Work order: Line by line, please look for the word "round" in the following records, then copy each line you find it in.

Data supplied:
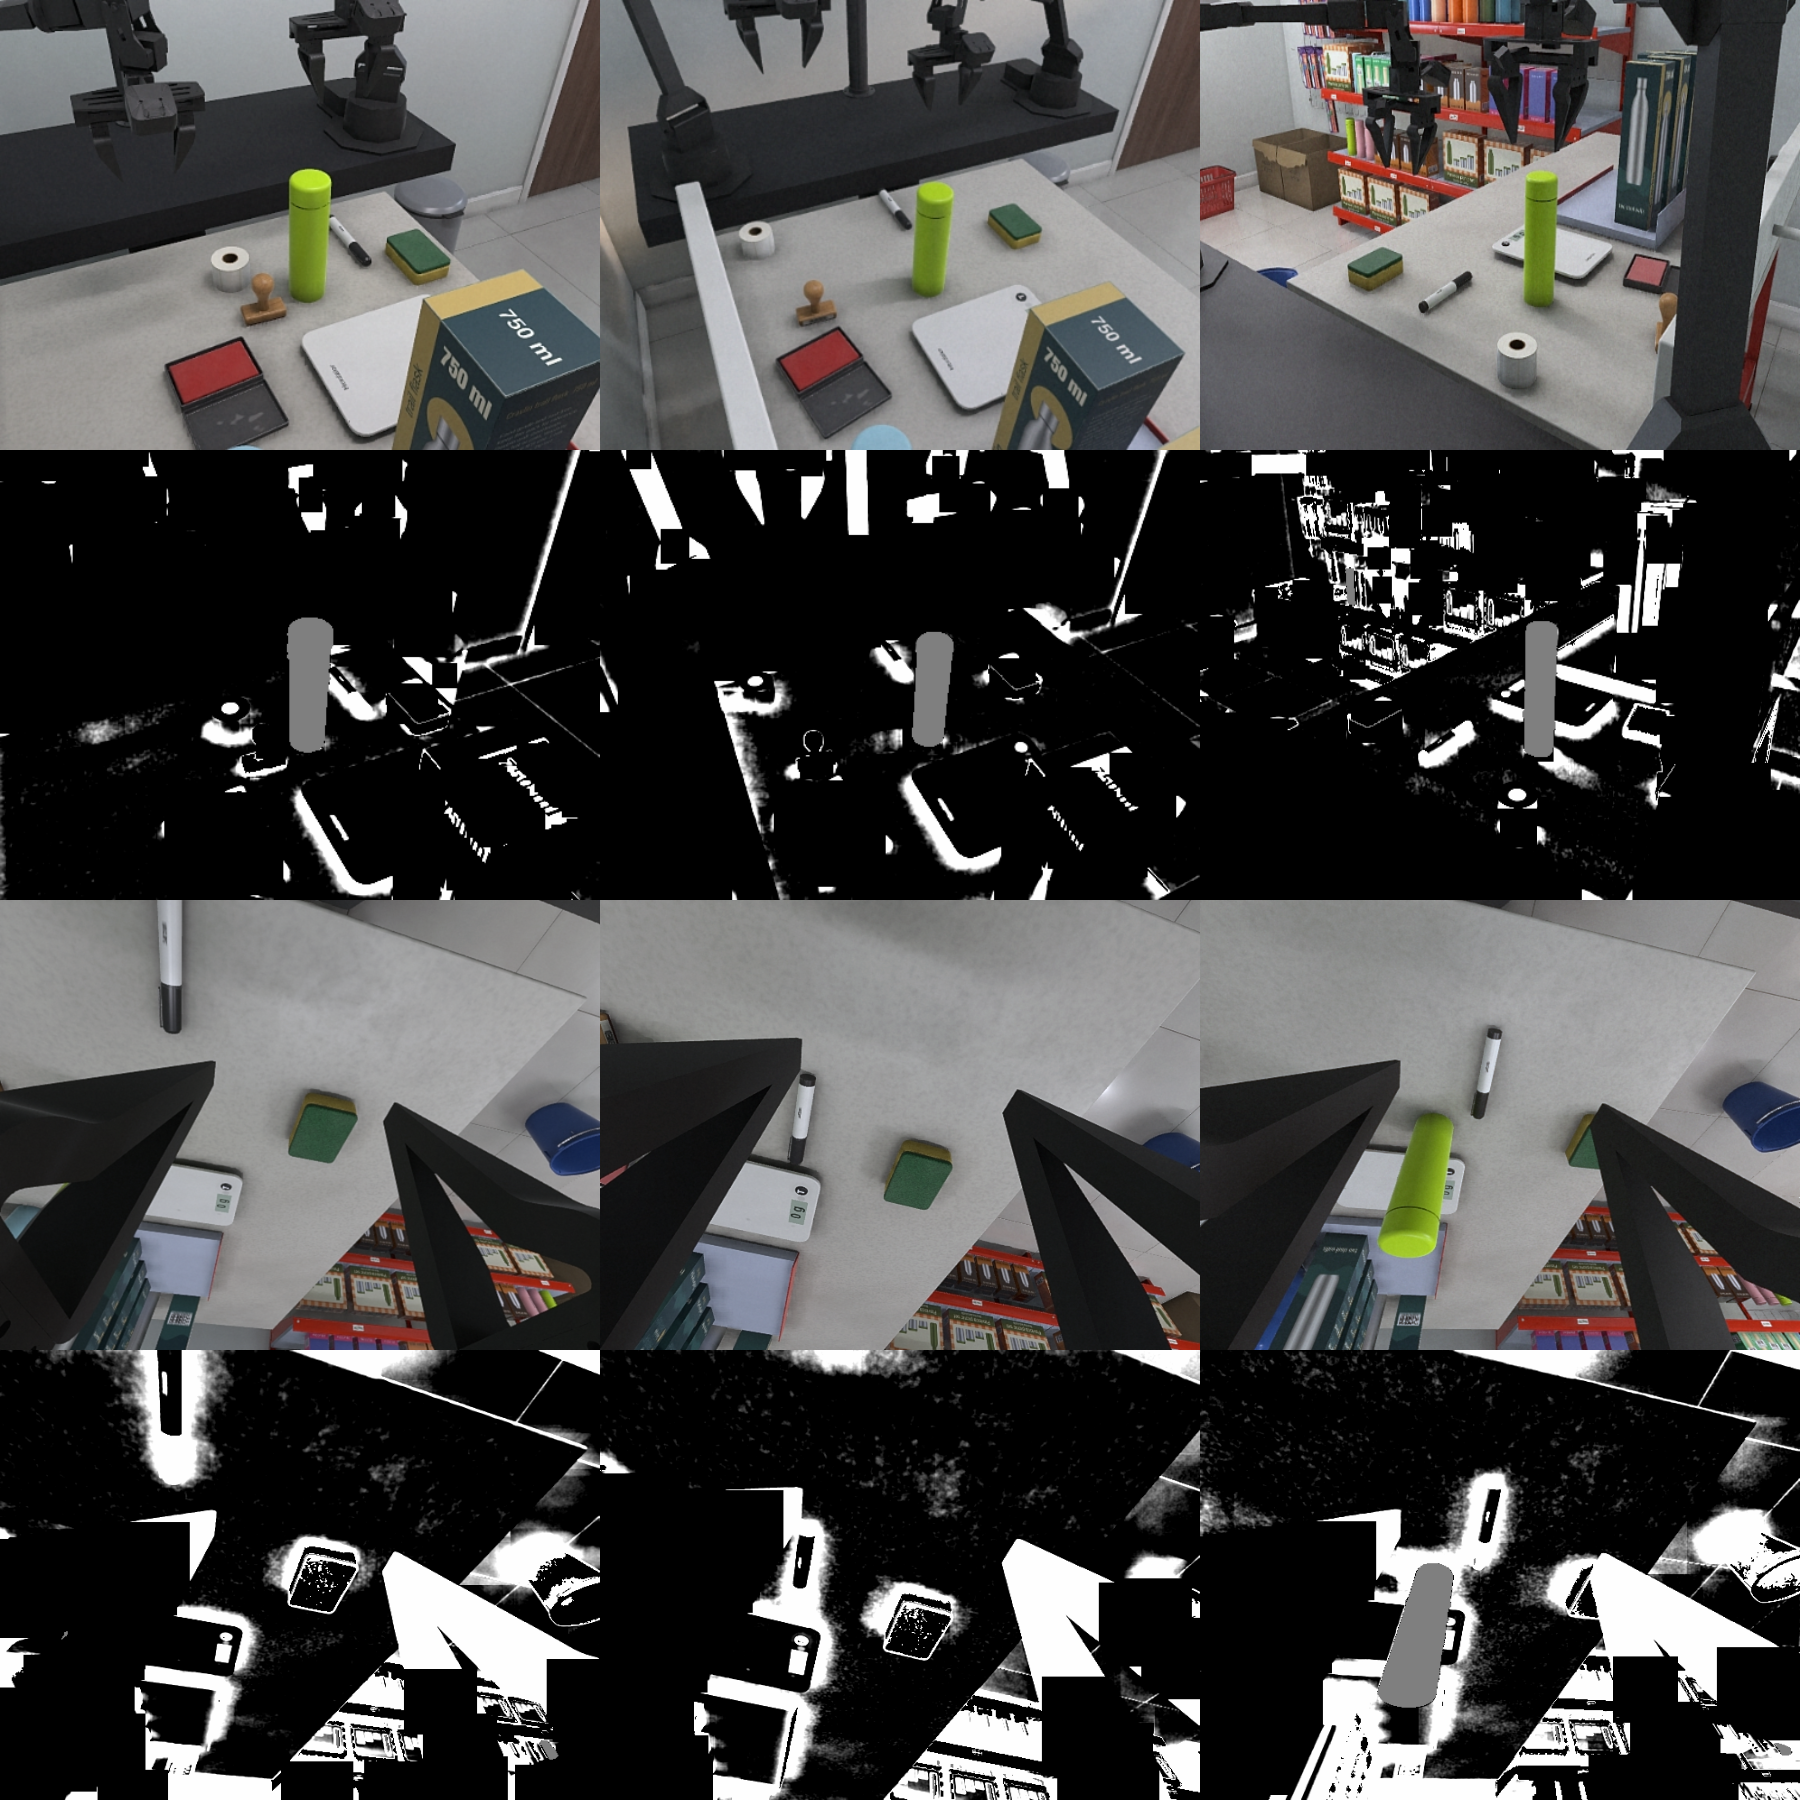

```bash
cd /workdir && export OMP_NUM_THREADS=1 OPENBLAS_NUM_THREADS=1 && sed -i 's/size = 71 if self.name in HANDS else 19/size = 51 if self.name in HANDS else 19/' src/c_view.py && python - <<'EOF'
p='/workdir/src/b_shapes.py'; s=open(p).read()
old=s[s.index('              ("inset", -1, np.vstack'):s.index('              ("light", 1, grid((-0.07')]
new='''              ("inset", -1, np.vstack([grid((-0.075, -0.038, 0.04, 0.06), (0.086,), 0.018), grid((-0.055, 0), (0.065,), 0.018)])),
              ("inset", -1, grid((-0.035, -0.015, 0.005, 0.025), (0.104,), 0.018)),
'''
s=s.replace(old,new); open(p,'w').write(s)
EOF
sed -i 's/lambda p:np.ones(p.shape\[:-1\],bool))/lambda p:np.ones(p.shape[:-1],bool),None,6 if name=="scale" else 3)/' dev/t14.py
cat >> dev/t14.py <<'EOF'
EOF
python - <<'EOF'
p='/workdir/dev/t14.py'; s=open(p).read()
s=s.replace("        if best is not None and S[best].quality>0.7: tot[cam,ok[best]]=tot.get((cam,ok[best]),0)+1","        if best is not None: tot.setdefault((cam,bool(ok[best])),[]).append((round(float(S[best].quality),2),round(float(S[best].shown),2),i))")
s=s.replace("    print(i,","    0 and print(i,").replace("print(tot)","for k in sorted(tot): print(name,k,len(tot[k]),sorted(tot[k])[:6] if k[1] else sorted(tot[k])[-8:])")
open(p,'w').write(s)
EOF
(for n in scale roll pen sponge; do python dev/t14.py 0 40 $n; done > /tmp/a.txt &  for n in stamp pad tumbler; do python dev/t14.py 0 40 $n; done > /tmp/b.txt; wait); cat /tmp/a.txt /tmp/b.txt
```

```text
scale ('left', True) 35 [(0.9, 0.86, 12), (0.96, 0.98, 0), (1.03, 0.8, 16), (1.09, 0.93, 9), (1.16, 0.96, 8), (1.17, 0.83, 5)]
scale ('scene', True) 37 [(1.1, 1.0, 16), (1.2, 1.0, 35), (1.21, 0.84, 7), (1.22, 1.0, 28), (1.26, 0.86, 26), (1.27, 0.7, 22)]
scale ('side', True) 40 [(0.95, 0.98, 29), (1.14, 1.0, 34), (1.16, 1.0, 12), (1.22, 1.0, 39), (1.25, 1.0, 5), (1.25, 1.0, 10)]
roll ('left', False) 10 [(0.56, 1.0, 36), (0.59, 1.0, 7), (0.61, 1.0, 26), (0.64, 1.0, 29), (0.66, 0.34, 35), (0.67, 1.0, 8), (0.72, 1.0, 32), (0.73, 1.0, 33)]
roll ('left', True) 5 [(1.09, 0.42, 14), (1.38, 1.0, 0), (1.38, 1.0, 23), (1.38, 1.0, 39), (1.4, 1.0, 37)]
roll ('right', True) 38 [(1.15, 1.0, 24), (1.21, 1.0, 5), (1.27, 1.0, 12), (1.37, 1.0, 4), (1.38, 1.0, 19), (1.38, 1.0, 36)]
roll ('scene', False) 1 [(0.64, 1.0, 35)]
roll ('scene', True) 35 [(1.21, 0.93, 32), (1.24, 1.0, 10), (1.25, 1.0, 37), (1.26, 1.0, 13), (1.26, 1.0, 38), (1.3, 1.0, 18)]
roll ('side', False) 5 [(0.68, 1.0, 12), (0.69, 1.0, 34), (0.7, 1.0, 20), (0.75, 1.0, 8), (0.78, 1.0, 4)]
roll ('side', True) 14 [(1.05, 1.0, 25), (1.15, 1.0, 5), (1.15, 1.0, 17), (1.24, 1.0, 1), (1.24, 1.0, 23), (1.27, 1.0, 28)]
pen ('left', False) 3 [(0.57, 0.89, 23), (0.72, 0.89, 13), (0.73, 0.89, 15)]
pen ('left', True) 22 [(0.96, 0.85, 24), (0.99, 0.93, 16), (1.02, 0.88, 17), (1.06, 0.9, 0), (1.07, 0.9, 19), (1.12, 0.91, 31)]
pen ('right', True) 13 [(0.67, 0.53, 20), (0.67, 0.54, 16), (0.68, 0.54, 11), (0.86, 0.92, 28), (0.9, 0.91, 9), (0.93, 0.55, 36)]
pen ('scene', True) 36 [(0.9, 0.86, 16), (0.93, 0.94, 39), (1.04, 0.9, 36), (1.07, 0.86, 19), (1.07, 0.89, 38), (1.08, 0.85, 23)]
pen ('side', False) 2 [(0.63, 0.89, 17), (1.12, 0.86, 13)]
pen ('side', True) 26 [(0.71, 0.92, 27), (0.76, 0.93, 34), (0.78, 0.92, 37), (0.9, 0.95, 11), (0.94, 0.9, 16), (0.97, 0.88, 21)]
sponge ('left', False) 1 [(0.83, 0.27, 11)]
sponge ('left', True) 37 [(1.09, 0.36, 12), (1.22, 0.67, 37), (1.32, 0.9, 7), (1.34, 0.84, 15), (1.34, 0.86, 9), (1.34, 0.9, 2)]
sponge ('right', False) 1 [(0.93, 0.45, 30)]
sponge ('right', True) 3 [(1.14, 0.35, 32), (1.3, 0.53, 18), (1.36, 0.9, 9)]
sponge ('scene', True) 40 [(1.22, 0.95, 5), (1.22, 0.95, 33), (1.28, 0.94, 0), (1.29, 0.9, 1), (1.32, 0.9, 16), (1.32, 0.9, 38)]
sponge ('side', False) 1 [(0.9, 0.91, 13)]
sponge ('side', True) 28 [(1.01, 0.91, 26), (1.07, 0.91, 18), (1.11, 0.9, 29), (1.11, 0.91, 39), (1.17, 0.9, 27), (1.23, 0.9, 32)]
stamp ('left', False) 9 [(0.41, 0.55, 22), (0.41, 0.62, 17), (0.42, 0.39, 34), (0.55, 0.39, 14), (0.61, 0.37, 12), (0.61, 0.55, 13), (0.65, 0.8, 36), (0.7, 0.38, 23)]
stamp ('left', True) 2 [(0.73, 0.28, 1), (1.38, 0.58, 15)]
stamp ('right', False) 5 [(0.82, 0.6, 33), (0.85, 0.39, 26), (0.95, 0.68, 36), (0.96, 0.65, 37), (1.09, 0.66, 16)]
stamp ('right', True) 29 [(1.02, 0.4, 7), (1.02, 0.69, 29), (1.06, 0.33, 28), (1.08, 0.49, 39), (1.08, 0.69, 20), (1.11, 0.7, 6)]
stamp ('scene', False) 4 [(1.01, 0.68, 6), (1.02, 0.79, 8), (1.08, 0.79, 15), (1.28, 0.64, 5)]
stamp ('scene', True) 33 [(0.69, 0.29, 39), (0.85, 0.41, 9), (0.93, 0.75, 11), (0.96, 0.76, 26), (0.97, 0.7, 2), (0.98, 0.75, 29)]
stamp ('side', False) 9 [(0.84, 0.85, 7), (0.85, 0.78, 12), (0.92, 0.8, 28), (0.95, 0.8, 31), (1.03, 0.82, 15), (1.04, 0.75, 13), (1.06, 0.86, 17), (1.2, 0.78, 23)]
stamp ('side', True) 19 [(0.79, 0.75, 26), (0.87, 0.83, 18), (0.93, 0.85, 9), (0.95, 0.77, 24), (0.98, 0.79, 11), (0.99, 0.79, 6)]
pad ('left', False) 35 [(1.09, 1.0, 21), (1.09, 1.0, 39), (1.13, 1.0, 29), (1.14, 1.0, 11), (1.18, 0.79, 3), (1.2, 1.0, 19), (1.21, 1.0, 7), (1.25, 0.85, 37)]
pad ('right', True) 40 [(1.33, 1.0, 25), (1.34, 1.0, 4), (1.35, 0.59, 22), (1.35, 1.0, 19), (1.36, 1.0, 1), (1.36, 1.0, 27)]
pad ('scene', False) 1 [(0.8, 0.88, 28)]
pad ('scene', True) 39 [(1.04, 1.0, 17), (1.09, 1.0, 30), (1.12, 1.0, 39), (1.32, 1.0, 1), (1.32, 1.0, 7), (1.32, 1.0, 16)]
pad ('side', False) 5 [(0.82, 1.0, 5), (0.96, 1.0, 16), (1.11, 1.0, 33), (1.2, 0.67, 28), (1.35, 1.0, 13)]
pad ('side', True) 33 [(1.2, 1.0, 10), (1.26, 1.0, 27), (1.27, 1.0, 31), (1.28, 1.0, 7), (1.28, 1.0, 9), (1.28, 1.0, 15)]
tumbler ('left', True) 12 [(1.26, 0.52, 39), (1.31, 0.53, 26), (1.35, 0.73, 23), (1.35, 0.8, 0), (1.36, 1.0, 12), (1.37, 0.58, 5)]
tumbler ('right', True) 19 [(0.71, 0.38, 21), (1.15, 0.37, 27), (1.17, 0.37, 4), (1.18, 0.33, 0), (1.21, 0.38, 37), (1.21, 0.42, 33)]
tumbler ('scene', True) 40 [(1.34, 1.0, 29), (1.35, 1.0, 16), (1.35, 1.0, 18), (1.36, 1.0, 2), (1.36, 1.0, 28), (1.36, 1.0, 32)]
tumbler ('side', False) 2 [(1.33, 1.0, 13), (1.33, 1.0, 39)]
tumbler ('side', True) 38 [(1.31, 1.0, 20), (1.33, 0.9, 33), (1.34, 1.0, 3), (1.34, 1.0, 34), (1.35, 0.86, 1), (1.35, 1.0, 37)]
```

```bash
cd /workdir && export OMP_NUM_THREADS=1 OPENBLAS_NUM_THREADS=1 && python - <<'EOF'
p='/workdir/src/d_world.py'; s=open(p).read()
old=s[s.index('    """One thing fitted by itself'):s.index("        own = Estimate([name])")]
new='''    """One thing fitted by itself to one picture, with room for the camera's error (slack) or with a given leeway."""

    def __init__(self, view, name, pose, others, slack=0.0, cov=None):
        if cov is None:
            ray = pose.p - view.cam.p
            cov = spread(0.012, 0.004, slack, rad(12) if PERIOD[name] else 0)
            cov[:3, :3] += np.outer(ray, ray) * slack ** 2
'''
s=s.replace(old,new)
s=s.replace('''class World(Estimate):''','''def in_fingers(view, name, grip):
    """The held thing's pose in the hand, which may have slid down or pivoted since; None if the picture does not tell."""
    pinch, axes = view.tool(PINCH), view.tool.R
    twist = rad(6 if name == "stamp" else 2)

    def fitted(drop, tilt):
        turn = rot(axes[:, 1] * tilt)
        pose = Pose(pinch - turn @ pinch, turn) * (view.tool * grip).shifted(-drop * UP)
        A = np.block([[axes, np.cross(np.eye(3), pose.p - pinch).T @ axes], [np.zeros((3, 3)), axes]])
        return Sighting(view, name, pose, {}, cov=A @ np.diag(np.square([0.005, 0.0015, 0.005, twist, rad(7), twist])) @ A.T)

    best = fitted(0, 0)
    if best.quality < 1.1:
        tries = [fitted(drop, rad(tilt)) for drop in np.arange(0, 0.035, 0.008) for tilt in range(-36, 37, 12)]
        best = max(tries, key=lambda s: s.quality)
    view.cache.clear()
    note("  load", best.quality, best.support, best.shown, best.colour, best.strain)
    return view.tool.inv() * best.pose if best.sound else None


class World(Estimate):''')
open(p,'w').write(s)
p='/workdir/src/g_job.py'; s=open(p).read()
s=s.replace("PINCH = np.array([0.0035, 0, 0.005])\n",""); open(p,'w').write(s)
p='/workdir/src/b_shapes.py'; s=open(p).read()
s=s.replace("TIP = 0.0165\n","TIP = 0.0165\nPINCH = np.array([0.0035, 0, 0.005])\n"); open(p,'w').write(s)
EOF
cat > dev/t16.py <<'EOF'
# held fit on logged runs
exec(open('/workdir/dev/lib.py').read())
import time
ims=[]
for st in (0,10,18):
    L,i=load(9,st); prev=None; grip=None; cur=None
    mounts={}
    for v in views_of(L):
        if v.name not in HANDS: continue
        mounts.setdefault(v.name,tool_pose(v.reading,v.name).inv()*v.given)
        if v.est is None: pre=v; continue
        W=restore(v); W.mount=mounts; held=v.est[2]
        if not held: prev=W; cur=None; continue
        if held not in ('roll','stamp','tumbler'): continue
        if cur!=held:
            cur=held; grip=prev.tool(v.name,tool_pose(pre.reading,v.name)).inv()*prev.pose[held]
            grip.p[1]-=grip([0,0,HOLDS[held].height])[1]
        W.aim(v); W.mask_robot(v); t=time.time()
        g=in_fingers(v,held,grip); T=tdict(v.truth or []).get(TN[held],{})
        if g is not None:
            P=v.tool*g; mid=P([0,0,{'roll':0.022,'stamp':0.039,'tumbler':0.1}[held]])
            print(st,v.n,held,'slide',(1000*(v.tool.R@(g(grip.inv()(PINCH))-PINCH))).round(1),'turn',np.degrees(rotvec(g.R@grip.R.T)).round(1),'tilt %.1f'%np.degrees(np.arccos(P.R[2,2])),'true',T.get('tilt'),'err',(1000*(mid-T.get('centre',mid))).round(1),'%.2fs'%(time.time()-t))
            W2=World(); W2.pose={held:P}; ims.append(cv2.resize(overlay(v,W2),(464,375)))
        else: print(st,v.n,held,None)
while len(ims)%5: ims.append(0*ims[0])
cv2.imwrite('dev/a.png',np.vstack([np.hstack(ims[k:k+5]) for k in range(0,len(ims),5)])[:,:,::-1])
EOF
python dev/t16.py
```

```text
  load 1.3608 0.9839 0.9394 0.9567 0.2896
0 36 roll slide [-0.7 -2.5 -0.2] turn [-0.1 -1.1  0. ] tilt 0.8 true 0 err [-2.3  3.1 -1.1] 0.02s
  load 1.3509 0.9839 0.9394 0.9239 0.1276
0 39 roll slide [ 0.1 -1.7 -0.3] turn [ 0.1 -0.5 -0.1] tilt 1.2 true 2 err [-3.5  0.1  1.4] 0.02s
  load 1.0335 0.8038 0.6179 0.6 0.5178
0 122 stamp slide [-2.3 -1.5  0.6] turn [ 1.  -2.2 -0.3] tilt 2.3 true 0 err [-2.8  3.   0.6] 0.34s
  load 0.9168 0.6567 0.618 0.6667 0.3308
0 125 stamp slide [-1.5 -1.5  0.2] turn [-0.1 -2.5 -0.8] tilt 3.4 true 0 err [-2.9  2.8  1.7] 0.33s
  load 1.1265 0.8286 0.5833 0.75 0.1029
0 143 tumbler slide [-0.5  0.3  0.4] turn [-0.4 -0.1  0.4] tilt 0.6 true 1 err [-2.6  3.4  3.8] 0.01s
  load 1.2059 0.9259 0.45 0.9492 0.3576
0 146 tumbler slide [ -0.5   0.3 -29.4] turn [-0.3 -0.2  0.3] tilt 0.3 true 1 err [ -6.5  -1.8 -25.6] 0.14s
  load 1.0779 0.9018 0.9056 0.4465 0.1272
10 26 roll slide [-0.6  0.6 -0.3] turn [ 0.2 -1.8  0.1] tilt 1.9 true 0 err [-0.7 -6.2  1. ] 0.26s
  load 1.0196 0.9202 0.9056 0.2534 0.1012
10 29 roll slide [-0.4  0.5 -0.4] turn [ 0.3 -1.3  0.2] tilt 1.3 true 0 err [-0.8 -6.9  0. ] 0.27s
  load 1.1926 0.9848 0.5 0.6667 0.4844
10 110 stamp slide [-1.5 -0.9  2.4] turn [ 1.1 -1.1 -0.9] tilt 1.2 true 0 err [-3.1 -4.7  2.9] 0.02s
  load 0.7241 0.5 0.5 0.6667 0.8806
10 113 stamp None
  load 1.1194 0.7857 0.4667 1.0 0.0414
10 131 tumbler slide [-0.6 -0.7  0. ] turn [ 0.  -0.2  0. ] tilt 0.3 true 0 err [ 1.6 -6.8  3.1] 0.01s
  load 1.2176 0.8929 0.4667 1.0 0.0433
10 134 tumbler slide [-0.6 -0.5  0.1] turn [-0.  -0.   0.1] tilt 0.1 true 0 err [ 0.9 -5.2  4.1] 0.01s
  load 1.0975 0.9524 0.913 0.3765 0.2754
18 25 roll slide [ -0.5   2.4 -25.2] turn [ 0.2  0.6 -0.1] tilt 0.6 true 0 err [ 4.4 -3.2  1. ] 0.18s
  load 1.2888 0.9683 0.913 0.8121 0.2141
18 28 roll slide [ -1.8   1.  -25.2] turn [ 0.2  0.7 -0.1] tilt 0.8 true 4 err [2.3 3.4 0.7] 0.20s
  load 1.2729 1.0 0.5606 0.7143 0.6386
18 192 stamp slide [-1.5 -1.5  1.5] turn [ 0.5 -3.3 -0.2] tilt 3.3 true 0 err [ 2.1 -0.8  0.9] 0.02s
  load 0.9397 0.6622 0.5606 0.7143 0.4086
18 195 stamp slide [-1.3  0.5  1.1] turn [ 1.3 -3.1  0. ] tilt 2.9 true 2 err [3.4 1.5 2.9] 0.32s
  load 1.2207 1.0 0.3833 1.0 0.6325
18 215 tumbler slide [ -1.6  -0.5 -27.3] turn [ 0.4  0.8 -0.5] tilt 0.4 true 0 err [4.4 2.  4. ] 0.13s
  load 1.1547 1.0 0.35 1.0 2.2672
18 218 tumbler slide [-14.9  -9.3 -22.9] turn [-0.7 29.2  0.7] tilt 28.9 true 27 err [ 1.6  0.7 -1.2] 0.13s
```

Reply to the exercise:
s=s.replace("        if best is not None and S[best].quality>0.7: tot[cam,ok[best]]=tot.get((cam,ok[best]),0)+1","        if best is not None: tot.setdefault((cam,bool(ok[best])),[]).append((round(float(S[best].quality),2),round(float(S[best].shown),2),i))")
            print(st,v.n,held,'slide',(1000*(v.tool.R@(g(grip.inv()(PINCH))-PINCH))).round(1),'turn',np.degrees(rotvec(g.R@grip.R.T)).round(1),'tilt %.1f'%np.degrees(np.arccos(P.R[2,2])),'true',T.get('tilt'),'err',(1000*(mid-T.get('centre',mid))).round(1),'%.2fs'%(time.time()-t))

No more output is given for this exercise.